La comarca de La Rioja prosperó rápidamente a finales del siglo XIX debido a la plaga de filoxera que atacó a los viñedos de Europa principalmente a los de nuestros vecinos franceses donde la industria vitivinícola estaba muy desarrollada y que al sufrir la merma de sus cosechas decidieron comprar uva en España para poder confeccionar sus vinos y dar respuesta a la alta demanda de consumo que existía en Europa en aquella época. Las comarcas más beneficiadas por la compra de uva de los bodegueros franceses fueron La Rioja y Cataluña por su proximidad a la frontera.
El crecimiento de las exportaciones de uva al país vecino generó un desarrollo en estas zonas que aún estaban muy poco industrializadas construyendo una línea de ferrocarril exclusiva para este propósito y llegando a ser el municipio de Haro en La Rioja el primero de España en contar con luz eléctrica.

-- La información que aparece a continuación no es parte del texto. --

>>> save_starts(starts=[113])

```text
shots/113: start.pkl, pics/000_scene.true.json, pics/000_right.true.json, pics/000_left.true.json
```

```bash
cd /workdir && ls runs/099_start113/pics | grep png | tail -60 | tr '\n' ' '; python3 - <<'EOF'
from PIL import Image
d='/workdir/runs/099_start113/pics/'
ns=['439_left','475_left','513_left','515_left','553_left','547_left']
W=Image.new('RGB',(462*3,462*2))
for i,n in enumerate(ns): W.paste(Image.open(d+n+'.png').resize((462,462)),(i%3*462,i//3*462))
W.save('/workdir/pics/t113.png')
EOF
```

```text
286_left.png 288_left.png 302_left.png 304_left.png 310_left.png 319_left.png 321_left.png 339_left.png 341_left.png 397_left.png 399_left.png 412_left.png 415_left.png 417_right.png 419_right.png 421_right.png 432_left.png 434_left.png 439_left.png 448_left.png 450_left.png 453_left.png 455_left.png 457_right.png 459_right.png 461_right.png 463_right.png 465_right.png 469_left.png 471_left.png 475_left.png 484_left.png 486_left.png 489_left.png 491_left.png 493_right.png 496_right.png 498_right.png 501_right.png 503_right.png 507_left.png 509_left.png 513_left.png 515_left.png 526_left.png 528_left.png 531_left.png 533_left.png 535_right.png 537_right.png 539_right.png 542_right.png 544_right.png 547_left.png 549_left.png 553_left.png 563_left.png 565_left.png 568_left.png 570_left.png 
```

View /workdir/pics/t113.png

Entretanto, amparados por esta fértil industria, los pueblos de La Rioja alta prosperaron enormemente y una prueba de ello es el casco monumental de Briones. Cuenta con una gran iglesia de estilo barroco, una plaza mayor soportalada y un ayuntamiento instalado en una casa palacio del siglo XVIII con una fachada impresionante que además acoge exposiciones temporales muy interesantes. En una esquina de la plaza mayor también encontramos la antigua botica que es la casa más antigua que se conserva en Briones, y que estuvo en funcionamiento hasta los años 70 del siglo XX.
Paseando por el casco histórico de Briones admiraremos unas espléndidas casonas blasonadas como manda la tradición y aún, hoy en día, podemos comprar vino cosechero en muchas de ellas.

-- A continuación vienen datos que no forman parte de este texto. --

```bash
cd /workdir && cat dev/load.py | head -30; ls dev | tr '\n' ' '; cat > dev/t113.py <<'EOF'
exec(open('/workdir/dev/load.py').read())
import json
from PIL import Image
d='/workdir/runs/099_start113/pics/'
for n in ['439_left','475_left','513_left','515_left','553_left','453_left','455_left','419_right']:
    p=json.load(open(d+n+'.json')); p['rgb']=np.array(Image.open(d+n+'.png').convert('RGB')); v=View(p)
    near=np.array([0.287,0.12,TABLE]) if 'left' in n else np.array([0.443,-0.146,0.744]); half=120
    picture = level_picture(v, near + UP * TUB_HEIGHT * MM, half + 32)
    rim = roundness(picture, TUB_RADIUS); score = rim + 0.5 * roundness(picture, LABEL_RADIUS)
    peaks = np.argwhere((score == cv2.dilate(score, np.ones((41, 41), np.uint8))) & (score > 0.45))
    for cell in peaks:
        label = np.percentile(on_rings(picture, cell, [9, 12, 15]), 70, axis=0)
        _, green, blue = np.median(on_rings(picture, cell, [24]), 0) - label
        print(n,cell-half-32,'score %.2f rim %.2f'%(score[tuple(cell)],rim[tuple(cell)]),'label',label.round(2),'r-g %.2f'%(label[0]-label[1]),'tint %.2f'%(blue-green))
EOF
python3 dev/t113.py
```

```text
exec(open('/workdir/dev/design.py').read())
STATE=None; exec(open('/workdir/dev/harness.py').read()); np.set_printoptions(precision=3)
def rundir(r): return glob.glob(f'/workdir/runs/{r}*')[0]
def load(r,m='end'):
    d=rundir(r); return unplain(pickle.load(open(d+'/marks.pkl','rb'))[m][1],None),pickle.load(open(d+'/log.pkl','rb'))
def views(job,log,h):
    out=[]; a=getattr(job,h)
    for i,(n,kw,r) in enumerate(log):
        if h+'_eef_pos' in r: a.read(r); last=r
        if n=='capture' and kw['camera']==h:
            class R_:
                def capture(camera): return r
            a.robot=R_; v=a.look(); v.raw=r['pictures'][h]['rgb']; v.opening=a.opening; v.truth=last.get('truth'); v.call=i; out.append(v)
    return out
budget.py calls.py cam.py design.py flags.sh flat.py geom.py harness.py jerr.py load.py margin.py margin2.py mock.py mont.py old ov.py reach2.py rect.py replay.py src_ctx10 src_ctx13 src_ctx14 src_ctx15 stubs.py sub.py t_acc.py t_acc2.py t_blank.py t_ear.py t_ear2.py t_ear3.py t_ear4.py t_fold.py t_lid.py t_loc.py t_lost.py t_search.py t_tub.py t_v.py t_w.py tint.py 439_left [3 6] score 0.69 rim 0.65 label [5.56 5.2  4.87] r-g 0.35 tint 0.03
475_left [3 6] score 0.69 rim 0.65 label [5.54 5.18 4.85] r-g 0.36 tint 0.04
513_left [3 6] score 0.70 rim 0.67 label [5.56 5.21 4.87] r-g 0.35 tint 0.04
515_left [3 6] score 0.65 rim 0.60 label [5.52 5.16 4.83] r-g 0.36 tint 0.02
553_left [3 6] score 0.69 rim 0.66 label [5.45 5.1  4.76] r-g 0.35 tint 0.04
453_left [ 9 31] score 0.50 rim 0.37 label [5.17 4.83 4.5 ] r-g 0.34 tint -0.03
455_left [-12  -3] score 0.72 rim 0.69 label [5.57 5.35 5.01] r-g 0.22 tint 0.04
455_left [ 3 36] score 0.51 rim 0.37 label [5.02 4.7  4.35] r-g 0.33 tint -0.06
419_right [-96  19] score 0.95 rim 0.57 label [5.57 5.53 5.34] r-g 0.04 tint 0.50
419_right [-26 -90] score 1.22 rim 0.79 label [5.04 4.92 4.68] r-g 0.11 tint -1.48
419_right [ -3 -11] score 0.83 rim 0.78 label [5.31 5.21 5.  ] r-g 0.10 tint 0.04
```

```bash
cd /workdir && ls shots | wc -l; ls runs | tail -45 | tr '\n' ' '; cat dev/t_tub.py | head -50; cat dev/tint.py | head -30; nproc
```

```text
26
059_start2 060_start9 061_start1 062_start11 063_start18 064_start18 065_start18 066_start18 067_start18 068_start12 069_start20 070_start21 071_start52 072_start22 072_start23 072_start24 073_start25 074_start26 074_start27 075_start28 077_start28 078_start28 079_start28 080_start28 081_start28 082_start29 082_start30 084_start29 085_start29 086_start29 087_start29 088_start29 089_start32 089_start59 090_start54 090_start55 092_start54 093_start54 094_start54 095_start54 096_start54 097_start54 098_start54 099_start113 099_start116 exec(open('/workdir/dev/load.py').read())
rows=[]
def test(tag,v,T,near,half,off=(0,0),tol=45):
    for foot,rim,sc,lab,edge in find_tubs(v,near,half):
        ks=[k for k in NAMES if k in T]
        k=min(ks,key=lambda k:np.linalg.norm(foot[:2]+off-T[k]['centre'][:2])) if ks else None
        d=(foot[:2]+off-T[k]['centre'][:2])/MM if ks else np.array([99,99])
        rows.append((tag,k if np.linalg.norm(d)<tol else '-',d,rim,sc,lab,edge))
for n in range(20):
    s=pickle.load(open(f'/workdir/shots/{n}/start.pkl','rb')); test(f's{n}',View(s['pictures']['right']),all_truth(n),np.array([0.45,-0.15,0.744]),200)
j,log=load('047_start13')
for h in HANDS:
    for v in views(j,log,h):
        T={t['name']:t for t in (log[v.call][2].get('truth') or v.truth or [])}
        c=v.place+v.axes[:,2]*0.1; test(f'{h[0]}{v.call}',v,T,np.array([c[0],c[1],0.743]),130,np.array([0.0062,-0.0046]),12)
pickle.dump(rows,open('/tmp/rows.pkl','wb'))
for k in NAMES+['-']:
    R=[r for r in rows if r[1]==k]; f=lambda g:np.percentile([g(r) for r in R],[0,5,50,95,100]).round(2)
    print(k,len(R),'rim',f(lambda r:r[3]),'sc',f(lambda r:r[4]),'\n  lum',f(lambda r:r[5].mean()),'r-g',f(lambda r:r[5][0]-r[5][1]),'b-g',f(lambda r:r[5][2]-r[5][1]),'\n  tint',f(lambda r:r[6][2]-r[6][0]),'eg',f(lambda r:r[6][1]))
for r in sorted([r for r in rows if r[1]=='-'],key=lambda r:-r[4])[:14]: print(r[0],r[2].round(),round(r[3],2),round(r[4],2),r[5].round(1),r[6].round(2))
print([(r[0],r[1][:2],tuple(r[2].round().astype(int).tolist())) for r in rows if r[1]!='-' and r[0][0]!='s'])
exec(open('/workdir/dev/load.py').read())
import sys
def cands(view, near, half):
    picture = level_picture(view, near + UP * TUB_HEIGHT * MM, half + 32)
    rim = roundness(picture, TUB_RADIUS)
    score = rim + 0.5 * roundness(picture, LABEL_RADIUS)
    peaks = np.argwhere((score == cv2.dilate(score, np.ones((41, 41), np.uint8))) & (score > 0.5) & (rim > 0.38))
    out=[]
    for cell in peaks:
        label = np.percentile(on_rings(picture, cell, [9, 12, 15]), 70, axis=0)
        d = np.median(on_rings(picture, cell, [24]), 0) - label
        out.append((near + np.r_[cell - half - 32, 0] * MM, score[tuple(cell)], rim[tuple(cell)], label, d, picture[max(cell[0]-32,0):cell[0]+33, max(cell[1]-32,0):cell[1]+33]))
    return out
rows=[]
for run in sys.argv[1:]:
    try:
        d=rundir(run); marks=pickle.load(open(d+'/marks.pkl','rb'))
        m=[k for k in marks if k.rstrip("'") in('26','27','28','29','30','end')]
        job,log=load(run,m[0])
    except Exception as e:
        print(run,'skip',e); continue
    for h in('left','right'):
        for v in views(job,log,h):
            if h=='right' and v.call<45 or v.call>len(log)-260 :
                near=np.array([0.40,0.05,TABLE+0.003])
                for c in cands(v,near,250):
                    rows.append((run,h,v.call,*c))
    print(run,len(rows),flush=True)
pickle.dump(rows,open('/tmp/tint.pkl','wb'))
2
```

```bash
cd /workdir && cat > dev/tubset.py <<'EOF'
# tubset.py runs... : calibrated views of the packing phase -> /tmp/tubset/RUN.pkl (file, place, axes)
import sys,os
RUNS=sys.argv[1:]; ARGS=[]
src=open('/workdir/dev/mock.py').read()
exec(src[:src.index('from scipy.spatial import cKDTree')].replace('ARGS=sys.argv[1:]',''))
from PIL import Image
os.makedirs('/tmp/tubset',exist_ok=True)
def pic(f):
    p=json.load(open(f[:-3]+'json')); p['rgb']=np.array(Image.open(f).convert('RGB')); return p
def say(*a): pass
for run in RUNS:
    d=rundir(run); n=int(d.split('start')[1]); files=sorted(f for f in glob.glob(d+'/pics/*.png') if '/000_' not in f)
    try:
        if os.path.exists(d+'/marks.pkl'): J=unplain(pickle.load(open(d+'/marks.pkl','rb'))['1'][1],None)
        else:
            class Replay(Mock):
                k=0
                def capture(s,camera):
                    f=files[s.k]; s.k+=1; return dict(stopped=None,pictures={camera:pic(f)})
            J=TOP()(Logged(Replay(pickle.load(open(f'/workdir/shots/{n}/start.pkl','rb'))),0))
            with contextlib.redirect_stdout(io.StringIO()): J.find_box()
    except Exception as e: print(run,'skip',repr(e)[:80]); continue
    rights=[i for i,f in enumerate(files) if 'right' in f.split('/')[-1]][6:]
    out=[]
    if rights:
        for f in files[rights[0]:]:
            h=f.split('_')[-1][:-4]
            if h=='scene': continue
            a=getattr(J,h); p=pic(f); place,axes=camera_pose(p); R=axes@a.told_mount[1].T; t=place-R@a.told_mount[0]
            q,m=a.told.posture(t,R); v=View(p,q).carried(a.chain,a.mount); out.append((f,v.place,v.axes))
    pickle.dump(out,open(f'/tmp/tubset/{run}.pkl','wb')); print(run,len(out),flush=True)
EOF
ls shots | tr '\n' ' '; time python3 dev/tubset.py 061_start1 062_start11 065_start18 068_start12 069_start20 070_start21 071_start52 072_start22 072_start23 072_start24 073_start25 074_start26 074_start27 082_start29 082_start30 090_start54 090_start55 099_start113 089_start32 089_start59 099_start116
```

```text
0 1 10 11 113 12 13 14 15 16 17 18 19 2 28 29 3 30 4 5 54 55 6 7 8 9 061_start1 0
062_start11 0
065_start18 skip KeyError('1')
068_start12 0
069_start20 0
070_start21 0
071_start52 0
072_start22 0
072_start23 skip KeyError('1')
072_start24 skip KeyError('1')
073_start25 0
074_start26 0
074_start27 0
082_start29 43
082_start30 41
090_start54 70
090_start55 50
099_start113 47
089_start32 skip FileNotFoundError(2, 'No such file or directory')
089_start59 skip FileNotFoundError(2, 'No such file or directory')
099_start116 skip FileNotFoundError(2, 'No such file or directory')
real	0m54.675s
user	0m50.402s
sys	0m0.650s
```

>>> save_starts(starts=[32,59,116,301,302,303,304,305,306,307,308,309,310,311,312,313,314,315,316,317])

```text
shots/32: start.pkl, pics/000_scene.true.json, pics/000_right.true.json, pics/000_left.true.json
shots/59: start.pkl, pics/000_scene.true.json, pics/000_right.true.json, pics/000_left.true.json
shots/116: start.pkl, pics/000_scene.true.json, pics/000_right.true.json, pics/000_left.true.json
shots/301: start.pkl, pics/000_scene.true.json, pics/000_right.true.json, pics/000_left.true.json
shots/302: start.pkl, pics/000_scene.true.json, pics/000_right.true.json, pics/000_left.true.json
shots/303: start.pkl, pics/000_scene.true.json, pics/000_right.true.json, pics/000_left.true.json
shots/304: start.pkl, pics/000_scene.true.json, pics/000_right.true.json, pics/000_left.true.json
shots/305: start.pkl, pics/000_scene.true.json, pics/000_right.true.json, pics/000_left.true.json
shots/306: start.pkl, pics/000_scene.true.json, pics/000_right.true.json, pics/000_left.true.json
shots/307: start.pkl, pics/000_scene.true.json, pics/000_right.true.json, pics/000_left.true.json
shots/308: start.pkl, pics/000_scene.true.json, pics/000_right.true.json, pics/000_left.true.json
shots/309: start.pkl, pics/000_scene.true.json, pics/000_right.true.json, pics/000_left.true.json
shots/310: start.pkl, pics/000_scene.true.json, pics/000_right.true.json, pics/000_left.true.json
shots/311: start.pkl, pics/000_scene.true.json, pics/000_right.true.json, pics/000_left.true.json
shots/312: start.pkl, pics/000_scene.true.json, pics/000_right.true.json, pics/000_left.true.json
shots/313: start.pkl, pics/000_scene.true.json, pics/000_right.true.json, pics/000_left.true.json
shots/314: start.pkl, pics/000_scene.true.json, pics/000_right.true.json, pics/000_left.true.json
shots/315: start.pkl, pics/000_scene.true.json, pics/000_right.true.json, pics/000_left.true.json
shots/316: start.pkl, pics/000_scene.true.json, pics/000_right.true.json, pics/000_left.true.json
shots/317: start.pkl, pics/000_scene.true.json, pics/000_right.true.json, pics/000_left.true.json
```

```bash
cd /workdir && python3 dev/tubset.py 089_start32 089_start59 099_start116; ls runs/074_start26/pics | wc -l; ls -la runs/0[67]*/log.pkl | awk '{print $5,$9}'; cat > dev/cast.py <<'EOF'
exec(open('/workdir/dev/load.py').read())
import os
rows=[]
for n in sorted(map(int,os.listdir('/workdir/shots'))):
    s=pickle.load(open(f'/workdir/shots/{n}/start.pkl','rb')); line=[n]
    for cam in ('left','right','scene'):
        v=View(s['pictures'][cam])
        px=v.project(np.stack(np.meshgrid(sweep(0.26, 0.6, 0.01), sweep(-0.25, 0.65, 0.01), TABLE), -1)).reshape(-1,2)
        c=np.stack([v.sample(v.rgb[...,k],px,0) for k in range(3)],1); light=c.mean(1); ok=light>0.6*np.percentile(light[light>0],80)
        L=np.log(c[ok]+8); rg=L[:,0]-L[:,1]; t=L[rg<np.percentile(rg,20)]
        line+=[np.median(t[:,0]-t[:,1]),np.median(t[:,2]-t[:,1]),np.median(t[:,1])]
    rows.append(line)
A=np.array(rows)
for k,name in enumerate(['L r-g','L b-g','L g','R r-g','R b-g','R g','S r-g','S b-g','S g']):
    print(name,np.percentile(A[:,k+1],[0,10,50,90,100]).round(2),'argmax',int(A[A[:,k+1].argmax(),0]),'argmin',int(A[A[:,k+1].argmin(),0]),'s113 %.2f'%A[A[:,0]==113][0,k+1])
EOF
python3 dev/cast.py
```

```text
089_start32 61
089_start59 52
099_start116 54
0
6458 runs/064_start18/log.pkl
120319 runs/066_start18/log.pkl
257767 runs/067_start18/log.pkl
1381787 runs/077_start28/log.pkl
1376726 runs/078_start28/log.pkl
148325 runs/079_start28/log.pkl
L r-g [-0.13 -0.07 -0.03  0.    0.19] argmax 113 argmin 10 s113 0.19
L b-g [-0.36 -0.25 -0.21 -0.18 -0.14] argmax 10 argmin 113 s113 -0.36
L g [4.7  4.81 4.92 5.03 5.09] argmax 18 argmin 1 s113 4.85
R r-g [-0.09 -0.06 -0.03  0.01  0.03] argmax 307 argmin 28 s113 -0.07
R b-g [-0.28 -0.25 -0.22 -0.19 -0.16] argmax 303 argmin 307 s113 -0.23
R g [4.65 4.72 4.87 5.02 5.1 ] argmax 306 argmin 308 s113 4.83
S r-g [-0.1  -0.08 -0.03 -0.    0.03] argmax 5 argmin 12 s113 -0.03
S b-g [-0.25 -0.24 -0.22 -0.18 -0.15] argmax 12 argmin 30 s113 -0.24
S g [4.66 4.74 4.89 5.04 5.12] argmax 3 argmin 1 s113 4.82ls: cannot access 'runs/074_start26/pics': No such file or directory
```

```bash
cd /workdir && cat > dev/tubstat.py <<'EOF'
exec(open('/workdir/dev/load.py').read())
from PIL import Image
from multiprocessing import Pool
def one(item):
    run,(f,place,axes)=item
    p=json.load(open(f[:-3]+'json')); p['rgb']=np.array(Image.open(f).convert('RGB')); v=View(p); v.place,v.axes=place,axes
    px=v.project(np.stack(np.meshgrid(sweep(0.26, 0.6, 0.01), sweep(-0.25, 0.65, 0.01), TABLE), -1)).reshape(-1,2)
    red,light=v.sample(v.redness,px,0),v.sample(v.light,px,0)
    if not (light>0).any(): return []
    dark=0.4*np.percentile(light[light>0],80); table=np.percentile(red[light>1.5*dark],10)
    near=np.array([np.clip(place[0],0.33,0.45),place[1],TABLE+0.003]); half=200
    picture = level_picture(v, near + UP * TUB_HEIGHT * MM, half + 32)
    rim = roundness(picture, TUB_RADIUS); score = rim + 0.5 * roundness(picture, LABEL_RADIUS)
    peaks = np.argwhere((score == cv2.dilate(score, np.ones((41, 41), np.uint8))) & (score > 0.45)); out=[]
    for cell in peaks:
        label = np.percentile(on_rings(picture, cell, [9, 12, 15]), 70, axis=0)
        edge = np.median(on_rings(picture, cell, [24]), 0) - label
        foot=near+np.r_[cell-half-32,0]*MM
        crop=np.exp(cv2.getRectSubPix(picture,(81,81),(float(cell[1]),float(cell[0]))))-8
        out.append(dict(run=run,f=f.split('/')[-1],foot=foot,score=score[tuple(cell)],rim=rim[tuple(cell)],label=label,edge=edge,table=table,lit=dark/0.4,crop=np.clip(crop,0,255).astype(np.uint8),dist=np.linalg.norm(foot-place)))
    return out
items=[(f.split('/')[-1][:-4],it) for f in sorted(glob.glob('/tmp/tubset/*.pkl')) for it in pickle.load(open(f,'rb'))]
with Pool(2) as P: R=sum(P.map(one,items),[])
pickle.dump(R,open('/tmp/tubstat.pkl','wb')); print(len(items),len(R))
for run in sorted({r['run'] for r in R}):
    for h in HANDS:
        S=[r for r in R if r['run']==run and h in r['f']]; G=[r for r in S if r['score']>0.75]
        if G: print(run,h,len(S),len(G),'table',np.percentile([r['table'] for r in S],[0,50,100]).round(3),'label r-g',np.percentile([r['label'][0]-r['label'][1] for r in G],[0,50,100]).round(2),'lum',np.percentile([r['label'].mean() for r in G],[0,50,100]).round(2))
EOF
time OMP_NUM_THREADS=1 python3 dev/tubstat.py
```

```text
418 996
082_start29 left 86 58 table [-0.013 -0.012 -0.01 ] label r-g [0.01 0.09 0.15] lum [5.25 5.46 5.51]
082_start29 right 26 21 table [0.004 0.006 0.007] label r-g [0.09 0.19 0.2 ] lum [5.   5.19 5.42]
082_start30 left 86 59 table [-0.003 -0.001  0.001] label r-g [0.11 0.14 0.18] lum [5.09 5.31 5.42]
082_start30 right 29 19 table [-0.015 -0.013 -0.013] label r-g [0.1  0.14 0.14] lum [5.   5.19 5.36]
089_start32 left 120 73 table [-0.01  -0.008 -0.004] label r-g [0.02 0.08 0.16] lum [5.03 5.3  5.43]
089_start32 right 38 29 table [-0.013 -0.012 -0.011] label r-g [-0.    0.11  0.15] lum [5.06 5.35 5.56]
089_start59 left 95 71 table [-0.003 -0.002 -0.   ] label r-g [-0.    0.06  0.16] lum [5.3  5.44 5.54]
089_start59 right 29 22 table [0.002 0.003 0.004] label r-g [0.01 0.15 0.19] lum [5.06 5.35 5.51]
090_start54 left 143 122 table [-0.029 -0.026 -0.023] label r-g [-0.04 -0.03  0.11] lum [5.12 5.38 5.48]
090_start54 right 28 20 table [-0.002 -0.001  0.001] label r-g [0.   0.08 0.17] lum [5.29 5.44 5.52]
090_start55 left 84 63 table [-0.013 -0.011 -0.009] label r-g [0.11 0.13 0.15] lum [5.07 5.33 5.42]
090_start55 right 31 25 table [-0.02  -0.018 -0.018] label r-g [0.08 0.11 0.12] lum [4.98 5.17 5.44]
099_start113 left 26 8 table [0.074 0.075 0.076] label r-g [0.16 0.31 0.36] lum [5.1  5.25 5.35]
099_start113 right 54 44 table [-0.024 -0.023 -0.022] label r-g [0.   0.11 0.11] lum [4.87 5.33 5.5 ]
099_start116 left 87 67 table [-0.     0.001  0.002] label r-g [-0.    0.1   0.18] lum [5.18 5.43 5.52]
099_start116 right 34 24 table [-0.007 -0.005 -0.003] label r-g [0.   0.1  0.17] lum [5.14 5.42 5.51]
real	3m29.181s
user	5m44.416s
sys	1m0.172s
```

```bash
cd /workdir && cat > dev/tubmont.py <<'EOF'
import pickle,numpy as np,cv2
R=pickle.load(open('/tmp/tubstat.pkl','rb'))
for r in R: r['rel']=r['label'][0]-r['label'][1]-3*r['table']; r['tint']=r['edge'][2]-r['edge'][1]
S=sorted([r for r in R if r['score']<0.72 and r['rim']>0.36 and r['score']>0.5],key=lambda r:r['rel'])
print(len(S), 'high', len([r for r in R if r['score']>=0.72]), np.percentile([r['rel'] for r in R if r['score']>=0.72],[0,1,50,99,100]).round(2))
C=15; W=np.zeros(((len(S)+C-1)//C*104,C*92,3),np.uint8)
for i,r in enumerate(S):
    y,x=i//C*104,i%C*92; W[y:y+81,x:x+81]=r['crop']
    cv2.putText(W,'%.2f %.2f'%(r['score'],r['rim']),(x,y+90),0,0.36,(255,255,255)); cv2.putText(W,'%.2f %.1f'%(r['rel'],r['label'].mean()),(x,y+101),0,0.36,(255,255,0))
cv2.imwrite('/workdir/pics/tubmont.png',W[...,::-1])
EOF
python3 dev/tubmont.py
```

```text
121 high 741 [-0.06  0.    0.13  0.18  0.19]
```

Desde el año 2004, la villa cuenta además con el Museo de la Cultura del Vino, Dinastía Vivanco a las afueras del pueblo. En él se recogen todas las tradiciones ligadas al vino tanto agrícolas, religiosas como sociales. Anexa al museo está la propia bodega Dinastía Vivanco. Ambos edificios, Museo y bodega son visitables pero no tienen el encanto de las bodegas tradicionales y familiares que se pueden encontrar en numerosas casas de La Rioja.
Por último, si me aceptáis una recomendación, no os marchéis de este bello lugar sin probar alguno de los guisos típicos de La Rioja como las patatas a la riojana o las carrilleras estofadas al vino tinto, que seguro no os dejarán indiferentes acompañadas, por supuesto, de un vino de Rioja si es posible elaborado en esta misma localidad que le dará un toque único y especial al menú. Nosotros comimos en Los Calaos de Briones, un restaurante emplazado en una bodega subterránea del siglo XVIII, que cuenta con una amplia carta de vinos y además es alojamiento rural al lado de la Plaza Mayor.
Por todo esto podemos decir que Briones es un pueblo "di vino".